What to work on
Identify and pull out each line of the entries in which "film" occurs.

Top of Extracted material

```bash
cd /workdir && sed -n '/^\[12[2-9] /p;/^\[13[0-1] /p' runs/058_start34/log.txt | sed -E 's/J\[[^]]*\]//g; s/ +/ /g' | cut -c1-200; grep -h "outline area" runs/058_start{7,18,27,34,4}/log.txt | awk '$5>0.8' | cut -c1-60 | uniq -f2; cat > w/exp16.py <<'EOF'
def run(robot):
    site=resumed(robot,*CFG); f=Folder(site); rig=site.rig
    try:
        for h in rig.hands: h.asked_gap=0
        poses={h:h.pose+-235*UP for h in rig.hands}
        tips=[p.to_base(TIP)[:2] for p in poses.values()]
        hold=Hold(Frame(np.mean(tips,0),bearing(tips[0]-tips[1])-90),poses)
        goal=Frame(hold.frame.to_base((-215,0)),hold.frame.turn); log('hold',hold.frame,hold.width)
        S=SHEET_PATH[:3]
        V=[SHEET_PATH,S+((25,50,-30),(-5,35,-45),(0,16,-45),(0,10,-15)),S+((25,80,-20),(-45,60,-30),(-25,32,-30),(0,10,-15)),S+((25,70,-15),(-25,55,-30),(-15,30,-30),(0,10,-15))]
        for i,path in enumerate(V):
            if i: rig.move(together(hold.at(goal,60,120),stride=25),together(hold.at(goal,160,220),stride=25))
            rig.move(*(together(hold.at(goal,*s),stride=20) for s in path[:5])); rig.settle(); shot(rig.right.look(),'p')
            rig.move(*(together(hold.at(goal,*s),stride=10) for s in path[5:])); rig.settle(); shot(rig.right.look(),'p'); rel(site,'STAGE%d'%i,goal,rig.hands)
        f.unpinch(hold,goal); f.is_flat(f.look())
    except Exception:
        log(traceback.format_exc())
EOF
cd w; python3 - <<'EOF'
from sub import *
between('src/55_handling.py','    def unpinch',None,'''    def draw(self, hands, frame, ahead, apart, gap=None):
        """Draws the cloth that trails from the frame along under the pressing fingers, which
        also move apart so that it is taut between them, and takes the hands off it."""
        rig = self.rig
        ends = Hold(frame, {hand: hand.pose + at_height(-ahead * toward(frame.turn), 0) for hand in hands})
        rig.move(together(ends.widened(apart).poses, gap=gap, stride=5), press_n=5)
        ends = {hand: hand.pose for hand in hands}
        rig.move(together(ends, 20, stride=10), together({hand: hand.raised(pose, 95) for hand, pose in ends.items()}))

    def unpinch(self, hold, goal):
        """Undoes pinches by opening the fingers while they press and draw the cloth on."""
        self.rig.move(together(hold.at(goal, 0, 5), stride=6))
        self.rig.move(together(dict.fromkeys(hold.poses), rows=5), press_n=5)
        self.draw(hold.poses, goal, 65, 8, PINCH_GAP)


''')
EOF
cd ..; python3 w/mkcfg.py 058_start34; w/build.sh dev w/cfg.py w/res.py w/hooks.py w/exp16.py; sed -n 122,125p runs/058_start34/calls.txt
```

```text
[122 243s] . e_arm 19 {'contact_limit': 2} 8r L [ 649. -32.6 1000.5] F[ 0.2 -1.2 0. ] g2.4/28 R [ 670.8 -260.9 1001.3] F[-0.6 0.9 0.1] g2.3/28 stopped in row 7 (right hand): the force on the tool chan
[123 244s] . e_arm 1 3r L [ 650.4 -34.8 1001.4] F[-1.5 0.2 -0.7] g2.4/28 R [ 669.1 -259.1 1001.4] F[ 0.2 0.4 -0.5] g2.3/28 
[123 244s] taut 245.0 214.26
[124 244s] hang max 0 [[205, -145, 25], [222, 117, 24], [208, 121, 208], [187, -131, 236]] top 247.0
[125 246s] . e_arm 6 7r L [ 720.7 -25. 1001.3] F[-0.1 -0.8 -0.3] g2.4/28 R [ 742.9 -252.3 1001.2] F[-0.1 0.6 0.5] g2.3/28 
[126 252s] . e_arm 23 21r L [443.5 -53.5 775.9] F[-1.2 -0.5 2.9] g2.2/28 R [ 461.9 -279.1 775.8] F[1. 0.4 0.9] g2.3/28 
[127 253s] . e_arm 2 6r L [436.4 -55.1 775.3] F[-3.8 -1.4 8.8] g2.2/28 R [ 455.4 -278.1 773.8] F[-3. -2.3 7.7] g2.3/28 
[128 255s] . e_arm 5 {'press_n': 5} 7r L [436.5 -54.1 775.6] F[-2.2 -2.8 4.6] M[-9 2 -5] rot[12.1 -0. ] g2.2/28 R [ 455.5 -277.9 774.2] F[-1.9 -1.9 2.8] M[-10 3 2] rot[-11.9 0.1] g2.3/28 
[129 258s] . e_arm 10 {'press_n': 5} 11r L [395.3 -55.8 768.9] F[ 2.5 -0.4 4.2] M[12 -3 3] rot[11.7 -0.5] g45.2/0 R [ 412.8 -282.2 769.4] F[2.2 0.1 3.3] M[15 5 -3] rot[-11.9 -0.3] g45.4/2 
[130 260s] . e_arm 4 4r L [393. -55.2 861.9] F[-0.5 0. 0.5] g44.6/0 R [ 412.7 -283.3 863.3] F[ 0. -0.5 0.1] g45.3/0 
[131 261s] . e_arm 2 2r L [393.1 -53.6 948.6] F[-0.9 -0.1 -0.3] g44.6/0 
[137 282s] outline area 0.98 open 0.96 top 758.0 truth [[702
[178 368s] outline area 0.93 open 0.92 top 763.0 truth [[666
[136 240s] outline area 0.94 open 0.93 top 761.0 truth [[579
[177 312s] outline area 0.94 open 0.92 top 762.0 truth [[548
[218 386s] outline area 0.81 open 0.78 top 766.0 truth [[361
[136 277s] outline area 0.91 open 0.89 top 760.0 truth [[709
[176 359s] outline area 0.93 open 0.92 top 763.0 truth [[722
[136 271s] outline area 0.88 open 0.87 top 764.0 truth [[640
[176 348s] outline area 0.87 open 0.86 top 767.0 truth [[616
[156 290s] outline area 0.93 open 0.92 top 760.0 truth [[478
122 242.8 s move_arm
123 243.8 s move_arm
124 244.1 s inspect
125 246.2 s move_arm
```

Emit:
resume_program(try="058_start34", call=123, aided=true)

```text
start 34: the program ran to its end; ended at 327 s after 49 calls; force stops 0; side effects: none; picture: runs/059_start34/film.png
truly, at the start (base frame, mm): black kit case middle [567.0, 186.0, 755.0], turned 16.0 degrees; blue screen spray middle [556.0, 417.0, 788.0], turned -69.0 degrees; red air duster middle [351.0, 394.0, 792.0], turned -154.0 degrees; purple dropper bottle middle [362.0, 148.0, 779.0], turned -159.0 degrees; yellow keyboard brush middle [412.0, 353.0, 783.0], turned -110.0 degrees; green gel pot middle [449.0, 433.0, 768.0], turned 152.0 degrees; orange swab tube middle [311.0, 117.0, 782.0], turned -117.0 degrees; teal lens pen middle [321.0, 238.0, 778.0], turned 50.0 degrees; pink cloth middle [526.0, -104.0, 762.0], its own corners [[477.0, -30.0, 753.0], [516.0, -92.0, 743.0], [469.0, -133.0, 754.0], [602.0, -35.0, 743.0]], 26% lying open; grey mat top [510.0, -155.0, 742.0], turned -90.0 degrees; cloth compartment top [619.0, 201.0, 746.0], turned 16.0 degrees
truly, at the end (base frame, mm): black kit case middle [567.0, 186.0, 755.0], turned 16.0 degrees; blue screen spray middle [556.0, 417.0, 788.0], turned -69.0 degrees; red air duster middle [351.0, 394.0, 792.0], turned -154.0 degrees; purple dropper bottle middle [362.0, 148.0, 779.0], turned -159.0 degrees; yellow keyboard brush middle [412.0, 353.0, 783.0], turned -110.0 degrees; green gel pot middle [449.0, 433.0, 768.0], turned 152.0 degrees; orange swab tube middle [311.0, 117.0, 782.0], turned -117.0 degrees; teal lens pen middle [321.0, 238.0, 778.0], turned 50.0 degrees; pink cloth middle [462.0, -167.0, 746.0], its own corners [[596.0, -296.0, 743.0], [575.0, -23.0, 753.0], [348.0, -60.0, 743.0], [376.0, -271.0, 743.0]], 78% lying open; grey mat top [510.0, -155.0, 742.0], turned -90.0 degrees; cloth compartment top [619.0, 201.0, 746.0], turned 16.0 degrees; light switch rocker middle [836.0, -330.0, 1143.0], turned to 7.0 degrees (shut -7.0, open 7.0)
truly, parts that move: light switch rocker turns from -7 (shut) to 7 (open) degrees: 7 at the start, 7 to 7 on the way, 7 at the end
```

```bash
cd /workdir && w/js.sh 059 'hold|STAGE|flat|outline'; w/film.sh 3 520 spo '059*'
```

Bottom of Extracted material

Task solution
start 34: the program ran to its end; ended at 327 s after 49 calls; force stops 0; side effects: none; picture: runs/059_start34/film.png
cd /workdir && w/js.sh 059 'hold|STAGE|flat|outline'; w/film.sh 3 520 spo '059*'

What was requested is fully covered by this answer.